I still kick myself for not making it to that meeting.
As my curiosity about the world of 3D computer effects for movies
grew, I began finding ways to learn more about it. I bought a
little glossary, "The Language of Visual Effects" (1993) by Michael
J. McAlister,
( www.amazon.com/exec/obidos/ASIN/0943728479/hip-20 )
and began learning how optical effects had been done. Ideas like
"rotoscope" had analogs in the digital realm.
Since 1988, before the F/X folks ever had to learn how to restore
a crashed hard drive from backups, I was began working in scientific
visualization, helping people solve problems in space-station assembly,
medical imaging, planetary science, organic chemistry, plasma physics,
radiation oncology, weather prediction and environmental science
using 3D computer graphics. I was at a company called "AVS"
helping to sell software called AVS (Application Visualization System)
created by a team of programmers including Jeff Vroom, Dave Kamins,
Larry Gelberg and Ham Lord. Providing product design feedback was
visualization expert Craig Upson. He was later hired away by Silicon
Graphics Inc. (SGI) to guide the design of their competitor to AVS,
Data Explorer (DX). After the Berlin wall fell in 1989 and the Soviet
Union collapsed in 1991, most of the well-funded customers for sci viz,
like the Department of Defense (DoD) and the Department of Energy
(DOE), and the university researchers who got grants from them,
began spending a lot less money. I reacted at AVS by working to
steer the company into medical imaging, which is another story.
SGI decided film effects were their "next big thing," so they
founded "Silicon Studios" and put Craig Upson in charge of some
new tools for that market. (I never found out what happened
to this initiative. Given what I know about eerie silences
in this field, I would imagine that something went very wrong.)
AVS's one brush with F/X came when a copy was bought by
Digital Productions co-founder and Oscar-winner John Whitney, Jr.,
( theoscarsite.com/whoswho6/whitney_jo.htm )
for his new 2D company, USAnimation. They were down the street
from Kim's old place in Hollywood, in a cruddy old cinderblock
building from the 1950s, but they did have a Connection Machine
(a massively parallel supercomputer from a trendy company in
the go-go 1980s which was now gone). One thing that amused me
about the place was a picture frame hanging in a conference
room in which a number of samples of breakfast cereals were
mounted on black drape under glass. It seems the company was
paying the bills by doing children's breakfast cereal commercials,
like Cap'n Crunch, and these were all the grains they'd worked for.
Another thing was that they'd gotten a contract from MTV
to do the "compositing" phase of animating the new hit show
"Beavis and Butthead," and were using AVS to do the work.
The AVS system is programmed by users who "wire" together
on-screen modules; users can easily add custom modules.

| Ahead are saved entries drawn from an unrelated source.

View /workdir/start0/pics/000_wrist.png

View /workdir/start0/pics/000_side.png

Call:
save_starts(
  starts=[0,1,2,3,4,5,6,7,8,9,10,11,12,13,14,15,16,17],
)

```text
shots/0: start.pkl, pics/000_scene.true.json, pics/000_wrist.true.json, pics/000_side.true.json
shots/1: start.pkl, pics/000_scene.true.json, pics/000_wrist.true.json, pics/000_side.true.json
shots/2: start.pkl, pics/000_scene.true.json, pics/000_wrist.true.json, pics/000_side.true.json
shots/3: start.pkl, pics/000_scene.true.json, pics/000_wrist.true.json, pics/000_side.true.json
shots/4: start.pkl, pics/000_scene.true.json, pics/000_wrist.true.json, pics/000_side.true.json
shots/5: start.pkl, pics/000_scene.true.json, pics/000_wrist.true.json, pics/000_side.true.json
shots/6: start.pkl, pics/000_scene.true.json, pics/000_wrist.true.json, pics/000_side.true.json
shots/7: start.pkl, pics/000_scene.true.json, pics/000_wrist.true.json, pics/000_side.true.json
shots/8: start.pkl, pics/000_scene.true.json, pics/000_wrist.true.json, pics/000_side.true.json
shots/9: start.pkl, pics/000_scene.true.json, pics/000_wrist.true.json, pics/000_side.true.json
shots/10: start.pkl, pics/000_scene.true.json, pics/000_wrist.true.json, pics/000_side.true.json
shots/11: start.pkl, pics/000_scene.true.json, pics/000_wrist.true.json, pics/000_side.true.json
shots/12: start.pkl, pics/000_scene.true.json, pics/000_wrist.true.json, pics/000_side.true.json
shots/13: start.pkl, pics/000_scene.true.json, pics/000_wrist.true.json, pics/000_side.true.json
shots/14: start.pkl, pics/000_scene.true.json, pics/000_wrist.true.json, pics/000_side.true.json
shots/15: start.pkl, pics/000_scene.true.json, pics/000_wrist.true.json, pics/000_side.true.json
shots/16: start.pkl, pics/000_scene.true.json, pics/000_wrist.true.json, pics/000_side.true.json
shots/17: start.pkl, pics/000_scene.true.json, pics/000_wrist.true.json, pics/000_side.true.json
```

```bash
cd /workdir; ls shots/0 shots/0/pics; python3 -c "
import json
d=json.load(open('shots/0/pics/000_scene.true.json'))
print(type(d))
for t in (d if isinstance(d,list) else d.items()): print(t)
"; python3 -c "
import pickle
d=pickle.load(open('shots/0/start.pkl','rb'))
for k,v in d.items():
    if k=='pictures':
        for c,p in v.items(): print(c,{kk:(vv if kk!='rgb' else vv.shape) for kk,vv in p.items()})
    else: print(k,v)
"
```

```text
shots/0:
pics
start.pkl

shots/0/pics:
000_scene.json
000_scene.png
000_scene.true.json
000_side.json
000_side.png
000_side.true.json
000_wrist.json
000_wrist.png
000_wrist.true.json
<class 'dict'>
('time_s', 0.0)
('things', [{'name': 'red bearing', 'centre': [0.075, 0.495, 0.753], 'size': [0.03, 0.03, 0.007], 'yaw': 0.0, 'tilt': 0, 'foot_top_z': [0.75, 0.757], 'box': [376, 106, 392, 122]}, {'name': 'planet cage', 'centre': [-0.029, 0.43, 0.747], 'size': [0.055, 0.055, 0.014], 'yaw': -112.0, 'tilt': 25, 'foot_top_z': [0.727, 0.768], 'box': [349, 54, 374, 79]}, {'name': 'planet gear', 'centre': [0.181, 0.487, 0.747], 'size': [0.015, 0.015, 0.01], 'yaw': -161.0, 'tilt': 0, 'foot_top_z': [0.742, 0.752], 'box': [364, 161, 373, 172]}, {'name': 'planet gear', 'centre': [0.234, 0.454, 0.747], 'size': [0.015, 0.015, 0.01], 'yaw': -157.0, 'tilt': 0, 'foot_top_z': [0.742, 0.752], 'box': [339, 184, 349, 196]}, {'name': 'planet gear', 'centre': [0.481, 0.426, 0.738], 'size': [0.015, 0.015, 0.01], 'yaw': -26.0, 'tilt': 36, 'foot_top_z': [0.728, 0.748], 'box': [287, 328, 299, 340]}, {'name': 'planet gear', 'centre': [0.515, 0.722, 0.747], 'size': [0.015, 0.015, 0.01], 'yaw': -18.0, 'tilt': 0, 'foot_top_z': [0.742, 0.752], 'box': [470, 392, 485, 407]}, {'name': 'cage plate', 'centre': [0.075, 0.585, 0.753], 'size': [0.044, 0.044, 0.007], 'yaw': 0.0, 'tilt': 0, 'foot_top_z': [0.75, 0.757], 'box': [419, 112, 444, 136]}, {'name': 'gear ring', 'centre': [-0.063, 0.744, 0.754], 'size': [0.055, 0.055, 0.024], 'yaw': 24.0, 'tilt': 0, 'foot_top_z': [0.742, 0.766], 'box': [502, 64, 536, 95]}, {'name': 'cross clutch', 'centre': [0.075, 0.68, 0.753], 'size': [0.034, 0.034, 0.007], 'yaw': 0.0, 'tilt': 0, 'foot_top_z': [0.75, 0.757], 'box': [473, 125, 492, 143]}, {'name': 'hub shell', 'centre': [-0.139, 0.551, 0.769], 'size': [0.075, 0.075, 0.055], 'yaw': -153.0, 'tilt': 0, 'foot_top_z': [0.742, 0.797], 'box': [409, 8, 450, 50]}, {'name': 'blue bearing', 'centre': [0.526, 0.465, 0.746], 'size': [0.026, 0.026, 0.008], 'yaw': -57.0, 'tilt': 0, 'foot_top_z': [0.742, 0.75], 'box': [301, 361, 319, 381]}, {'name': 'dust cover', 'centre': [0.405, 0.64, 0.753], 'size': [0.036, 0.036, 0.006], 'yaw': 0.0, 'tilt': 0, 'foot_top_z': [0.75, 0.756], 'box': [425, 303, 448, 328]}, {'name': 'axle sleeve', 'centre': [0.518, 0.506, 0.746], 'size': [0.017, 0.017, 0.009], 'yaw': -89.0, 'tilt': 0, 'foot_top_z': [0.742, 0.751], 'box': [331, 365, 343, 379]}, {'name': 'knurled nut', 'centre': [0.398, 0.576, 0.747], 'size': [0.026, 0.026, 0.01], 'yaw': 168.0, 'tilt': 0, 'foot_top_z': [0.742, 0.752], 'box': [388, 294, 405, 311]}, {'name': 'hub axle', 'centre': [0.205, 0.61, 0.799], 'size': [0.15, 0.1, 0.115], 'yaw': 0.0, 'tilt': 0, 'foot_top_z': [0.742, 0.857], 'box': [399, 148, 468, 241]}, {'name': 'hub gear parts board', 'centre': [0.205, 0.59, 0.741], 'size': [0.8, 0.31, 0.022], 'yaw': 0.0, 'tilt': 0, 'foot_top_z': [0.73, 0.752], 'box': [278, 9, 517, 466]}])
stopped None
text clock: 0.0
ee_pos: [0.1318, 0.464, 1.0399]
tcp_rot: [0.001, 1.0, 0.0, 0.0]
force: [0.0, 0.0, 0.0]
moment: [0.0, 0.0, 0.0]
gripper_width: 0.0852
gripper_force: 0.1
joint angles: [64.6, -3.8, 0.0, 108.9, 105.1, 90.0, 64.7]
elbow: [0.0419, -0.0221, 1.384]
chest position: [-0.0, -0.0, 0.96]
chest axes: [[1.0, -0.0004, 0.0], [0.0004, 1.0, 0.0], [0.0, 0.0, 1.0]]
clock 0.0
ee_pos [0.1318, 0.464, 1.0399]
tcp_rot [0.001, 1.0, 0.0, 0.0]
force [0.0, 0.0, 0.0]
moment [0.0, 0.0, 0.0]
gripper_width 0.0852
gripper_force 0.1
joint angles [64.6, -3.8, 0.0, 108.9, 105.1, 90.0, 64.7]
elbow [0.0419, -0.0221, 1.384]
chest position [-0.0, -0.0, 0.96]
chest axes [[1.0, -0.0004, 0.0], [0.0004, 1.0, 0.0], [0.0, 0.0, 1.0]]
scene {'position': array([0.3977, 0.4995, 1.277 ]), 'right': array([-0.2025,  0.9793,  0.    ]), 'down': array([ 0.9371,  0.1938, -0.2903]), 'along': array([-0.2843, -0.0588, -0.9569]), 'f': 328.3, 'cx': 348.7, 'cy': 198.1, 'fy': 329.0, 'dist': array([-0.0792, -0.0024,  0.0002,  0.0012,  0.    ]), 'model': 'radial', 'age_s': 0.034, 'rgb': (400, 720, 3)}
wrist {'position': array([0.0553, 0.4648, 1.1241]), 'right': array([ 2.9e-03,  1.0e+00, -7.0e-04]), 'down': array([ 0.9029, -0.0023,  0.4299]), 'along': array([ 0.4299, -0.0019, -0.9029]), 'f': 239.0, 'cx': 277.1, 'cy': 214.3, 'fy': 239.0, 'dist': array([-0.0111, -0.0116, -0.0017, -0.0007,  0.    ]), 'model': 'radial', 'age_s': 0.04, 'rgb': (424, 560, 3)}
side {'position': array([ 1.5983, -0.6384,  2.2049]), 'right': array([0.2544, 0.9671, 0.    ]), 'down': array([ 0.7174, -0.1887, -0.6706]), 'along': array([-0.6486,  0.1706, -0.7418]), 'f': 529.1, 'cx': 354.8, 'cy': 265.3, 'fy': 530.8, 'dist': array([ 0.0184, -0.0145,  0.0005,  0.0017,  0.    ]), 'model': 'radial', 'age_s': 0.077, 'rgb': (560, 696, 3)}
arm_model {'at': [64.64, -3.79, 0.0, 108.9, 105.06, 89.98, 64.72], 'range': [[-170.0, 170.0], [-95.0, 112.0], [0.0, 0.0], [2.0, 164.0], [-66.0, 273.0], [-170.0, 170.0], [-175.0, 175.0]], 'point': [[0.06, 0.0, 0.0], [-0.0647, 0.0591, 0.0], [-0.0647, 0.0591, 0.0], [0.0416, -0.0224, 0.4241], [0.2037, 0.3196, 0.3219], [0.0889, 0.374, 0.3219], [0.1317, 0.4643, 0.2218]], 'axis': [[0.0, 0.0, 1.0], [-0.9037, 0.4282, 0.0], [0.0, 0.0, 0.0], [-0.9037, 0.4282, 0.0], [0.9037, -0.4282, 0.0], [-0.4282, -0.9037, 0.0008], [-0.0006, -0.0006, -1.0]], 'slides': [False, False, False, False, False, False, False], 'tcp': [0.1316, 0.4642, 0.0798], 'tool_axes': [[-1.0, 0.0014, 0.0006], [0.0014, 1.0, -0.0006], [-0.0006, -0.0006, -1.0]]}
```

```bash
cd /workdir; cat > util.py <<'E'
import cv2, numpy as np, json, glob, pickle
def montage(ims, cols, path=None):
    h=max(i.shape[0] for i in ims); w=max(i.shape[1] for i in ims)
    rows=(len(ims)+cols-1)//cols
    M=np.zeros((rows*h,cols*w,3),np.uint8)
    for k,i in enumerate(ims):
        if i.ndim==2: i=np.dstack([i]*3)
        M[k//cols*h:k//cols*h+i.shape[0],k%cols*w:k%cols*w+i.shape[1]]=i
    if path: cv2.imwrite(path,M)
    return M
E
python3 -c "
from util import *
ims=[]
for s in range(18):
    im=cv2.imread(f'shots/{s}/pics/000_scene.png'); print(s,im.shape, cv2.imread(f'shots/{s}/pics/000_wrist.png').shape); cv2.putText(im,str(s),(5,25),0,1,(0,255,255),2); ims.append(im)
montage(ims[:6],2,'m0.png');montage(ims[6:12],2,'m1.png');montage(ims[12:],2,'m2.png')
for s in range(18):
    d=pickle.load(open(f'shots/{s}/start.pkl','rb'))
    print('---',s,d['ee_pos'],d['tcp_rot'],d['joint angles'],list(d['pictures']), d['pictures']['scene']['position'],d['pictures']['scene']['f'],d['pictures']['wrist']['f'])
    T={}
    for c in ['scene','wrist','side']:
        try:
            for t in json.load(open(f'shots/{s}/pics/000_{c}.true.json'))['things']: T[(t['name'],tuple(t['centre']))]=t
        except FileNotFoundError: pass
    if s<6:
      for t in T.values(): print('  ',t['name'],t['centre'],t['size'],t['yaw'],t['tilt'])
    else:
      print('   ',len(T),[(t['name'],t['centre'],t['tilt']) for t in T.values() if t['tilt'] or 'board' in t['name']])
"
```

( www.ncsa.uiuc.edu/VR/cs419/Lectures/Images/storm_simp_fig.jpg )
( www.ncsa.uiuc.edu/VR/cs419/Lectures/visproc.html )
There at USAnimation were modules named "Beavis" and "Butthead"
combining scanned images of pencil sketches, inking instructions,
and backgrounds, according to "timing sheet" animation scripts
to produce finished digitally-composited 2D hand-drawn cartoons.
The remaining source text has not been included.